Jazz vocalist Madeleine Peyroux has climbed the Ann Arbor musical ladder all the way to the top: she’s appeared at the Ark, the Michigan Theater, and now — on Thursday, November 8 — at Hill Auditorium.
Among the singers who have reached that level, she’s quite reserved; Americans, by and large, like singers with big personalities. Peyroux’s reserve is of a special kind, however — she is emerging by degrees from behind a mask. And that can be even more fascinating.
Peyroux has an unusual life story to go with her creative odyssey. Born in Georgia around 1974, she moved to Europe with her mother after her parents divorced. She ran away from home as a teen and ended up singing on the streets in Paris with groups of French musicians who liked American jazz. “It was a very advantageous position to be in: to have this music and be able to share it with people — and then at the same time to be outside it all,” she once said. The upshot was that Peyroux developed into an imitator. “It’s like she’s channeling Billie Holiday,” I heard someone exclaim when I first heard Peyroux at the Ark.
But she had the creativity to realize what a box this put her into. Between Peyroux’s first album, Dreamland, and the second, Careless Love, there was an unheard-of interval of eight years, during which she waited tables in Nashville, among other activities. She hasn’t tried to remake herself wholesale — she still sounds a lot like Billie Holiday — but over time she has embraced the contradictions inherent in her original persona: American and French, a rebel yet a nostalgia act, a classic stylist yet an artist struggling to find her own voice, and an instant success who shunned the spotlight and disappeared. She has begun to find a path that leads between these extremes.

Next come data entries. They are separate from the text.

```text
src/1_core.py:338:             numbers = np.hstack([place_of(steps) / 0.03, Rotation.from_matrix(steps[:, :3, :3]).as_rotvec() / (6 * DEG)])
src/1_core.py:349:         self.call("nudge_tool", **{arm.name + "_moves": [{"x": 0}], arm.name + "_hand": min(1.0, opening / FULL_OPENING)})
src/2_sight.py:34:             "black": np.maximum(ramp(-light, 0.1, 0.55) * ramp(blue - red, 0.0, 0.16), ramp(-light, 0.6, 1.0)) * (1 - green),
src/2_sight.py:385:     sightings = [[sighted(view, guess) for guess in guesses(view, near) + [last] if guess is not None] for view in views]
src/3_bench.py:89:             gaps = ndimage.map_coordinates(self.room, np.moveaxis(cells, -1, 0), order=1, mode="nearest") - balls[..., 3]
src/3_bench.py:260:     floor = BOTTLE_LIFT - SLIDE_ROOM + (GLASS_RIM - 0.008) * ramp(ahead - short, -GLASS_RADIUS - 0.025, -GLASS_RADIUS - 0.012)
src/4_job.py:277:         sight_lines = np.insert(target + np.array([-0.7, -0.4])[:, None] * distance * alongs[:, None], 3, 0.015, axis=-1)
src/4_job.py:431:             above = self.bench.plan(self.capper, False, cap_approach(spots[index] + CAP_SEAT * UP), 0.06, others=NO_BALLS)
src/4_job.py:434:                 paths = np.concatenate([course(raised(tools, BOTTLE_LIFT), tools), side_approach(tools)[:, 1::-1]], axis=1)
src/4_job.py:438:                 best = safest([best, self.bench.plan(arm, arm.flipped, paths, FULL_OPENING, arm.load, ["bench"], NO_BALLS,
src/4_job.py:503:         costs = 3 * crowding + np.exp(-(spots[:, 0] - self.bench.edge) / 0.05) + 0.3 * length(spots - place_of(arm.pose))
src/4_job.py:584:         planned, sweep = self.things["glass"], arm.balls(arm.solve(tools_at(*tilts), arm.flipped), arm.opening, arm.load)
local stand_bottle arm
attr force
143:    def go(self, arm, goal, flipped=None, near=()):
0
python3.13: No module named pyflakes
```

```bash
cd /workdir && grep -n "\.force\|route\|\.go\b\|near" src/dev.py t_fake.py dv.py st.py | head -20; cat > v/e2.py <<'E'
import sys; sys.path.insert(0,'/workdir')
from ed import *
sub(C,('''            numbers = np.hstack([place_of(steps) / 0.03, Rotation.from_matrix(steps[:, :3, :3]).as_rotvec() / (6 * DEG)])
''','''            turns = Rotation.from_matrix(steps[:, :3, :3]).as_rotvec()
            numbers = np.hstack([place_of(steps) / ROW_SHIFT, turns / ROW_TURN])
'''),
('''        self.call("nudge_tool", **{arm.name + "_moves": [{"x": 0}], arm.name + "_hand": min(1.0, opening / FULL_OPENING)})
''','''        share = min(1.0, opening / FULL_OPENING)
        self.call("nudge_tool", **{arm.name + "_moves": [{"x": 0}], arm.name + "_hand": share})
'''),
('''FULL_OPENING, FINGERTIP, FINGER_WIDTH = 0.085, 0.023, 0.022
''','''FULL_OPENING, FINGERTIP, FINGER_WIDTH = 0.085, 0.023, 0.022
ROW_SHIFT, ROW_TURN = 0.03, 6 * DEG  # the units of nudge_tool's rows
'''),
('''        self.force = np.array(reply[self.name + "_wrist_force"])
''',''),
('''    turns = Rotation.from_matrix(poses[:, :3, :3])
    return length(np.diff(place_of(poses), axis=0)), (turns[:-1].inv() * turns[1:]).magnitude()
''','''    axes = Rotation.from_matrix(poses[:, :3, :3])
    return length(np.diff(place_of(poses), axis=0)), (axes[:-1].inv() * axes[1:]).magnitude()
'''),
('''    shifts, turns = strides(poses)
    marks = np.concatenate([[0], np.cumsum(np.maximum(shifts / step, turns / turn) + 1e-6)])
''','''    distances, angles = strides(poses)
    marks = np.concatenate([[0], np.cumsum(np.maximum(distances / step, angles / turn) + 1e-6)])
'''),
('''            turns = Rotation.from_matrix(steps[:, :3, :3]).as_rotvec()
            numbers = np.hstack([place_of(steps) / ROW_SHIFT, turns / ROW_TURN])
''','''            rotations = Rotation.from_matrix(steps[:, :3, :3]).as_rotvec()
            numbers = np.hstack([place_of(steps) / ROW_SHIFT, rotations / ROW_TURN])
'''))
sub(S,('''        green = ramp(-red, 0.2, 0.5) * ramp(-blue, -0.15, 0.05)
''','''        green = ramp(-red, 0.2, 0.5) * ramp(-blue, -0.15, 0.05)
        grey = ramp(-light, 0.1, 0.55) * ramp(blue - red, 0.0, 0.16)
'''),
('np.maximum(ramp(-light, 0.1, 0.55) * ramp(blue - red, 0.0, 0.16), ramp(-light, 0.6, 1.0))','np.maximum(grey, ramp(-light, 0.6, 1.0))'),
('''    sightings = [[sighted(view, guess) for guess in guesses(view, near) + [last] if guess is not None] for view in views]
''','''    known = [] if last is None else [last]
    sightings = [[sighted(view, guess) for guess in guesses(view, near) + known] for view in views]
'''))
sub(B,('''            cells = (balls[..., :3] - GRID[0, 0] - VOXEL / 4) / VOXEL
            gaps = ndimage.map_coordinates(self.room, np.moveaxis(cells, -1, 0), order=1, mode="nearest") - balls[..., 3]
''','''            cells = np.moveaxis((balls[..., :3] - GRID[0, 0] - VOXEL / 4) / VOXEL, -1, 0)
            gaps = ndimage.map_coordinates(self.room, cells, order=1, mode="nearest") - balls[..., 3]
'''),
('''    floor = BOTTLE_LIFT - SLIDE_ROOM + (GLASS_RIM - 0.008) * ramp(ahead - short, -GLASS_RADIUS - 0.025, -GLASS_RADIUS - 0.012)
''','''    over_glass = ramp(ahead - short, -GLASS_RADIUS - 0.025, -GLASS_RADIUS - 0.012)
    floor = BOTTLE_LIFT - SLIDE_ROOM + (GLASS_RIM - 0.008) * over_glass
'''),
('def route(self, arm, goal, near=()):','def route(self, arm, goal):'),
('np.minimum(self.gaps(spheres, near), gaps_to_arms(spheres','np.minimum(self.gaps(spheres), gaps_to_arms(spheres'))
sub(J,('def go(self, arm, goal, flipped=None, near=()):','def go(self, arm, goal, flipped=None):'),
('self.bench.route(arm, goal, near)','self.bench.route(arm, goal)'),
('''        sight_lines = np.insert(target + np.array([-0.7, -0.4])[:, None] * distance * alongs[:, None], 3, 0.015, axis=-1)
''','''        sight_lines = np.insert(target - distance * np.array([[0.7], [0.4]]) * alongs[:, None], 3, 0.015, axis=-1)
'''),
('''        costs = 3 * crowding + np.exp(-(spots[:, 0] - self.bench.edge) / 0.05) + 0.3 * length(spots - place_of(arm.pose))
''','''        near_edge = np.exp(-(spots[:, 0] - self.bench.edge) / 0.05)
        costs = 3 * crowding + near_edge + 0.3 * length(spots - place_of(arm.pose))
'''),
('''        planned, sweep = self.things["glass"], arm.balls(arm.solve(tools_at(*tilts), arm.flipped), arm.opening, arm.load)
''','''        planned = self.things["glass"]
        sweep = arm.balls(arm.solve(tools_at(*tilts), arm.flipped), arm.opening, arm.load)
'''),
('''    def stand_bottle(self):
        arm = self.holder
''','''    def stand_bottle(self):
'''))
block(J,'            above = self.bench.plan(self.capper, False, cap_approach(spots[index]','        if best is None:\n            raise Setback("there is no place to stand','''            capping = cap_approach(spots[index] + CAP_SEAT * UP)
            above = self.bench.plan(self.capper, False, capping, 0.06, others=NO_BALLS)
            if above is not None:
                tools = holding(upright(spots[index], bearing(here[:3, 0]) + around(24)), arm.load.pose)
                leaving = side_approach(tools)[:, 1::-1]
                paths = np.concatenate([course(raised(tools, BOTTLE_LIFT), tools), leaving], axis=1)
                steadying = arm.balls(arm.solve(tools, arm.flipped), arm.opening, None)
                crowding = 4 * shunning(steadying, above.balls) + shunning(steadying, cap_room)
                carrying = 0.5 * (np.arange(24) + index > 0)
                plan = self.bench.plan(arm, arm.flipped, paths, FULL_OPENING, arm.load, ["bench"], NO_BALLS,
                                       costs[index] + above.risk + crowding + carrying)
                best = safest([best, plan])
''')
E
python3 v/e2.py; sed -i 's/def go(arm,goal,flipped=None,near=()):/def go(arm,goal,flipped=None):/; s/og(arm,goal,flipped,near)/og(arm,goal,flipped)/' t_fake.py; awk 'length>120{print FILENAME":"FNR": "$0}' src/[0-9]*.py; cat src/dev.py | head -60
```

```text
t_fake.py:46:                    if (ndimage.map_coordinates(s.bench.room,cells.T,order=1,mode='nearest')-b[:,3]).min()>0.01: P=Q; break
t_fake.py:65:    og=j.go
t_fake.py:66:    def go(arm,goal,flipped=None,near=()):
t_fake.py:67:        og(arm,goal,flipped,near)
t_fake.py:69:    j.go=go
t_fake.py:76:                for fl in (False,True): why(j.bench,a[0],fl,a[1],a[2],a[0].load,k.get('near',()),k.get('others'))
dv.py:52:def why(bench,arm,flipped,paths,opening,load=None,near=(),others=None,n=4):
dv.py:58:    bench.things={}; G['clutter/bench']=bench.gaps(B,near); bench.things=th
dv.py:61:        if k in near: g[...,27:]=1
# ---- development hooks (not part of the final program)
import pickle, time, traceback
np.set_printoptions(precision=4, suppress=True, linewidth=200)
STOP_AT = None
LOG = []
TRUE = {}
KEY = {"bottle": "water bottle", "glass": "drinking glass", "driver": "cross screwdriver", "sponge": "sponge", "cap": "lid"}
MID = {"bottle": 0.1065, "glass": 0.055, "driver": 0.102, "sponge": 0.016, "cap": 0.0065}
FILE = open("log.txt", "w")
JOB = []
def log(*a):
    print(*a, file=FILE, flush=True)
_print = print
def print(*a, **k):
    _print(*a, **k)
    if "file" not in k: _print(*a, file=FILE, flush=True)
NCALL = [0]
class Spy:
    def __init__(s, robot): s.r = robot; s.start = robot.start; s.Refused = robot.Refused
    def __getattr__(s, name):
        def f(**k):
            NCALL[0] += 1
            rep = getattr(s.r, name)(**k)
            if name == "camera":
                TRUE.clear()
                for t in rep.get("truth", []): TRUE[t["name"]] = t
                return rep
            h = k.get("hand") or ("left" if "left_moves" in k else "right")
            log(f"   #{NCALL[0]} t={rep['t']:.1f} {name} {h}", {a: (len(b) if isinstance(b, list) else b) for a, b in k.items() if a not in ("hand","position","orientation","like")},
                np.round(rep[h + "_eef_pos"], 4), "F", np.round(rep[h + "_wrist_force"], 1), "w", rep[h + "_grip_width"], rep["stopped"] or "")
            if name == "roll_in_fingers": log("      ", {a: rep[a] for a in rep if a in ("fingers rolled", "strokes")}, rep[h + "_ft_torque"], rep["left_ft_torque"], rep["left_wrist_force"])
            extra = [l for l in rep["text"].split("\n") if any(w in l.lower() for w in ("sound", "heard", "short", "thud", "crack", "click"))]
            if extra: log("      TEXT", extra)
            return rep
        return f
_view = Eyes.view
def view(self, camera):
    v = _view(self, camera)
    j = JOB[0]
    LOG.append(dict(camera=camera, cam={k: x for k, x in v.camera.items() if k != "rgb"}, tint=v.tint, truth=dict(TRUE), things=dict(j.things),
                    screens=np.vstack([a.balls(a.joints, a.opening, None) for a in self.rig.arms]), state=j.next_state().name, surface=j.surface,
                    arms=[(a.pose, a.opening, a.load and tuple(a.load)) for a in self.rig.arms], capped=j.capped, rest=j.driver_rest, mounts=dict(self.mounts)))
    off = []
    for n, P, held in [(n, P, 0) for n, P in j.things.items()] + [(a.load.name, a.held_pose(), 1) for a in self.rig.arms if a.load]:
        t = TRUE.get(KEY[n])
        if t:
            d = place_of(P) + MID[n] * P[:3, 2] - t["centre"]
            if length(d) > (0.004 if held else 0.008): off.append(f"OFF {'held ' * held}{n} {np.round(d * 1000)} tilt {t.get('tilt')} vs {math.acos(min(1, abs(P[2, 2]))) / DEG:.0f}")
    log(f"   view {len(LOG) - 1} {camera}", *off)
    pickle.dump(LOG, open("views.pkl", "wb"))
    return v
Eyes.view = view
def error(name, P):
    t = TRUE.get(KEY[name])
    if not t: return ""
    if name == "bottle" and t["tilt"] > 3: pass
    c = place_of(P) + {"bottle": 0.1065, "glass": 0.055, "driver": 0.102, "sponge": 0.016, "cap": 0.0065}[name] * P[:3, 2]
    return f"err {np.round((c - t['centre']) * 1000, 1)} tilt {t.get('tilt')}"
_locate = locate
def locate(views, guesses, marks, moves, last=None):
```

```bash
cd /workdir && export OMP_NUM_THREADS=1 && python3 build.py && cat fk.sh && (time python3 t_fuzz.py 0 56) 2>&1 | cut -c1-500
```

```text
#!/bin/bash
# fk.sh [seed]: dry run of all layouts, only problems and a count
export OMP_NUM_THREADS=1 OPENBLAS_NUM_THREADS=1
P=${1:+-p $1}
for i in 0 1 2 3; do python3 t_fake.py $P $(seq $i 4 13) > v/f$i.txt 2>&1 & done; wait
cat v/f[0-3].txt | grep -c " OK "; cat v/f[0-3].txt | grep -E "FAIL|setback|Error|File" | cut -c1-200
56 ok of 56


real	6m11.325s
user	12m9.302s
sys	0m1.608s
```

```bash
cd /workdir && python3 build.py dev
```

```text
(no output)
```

On Careless Love, and especially on her fine new album Half the Perfect World, she has searched out material that makes her into a more contemporary personality — and makes the feeling of dislocation expressed in the lyrics seem her own instead of someone else’s. She performs songs by Leonard Cohen, Joni Mitchell, Tom Waits, and, on the new album, Fred Neil — “Everybody’s Talkin’,” which she makes entirely her own. Her music now features electric guitars and, sometimes, a pedal steel. And her original songs are gaining focus and edge. Applying her quiet jazz to the sophisticated songwriting of a later era, Peyroux is making listeners forget the Billie Holiday thing even as she keeps the uncanny sound of that tragic figure.
Madeleine Peyroux’s cool remoteness in concert tends to put some people off, but others are plainly fascinated by the woman behind the mask. How the next stage of this story will play out in a space the size of Hill ought to be fascinating in itself.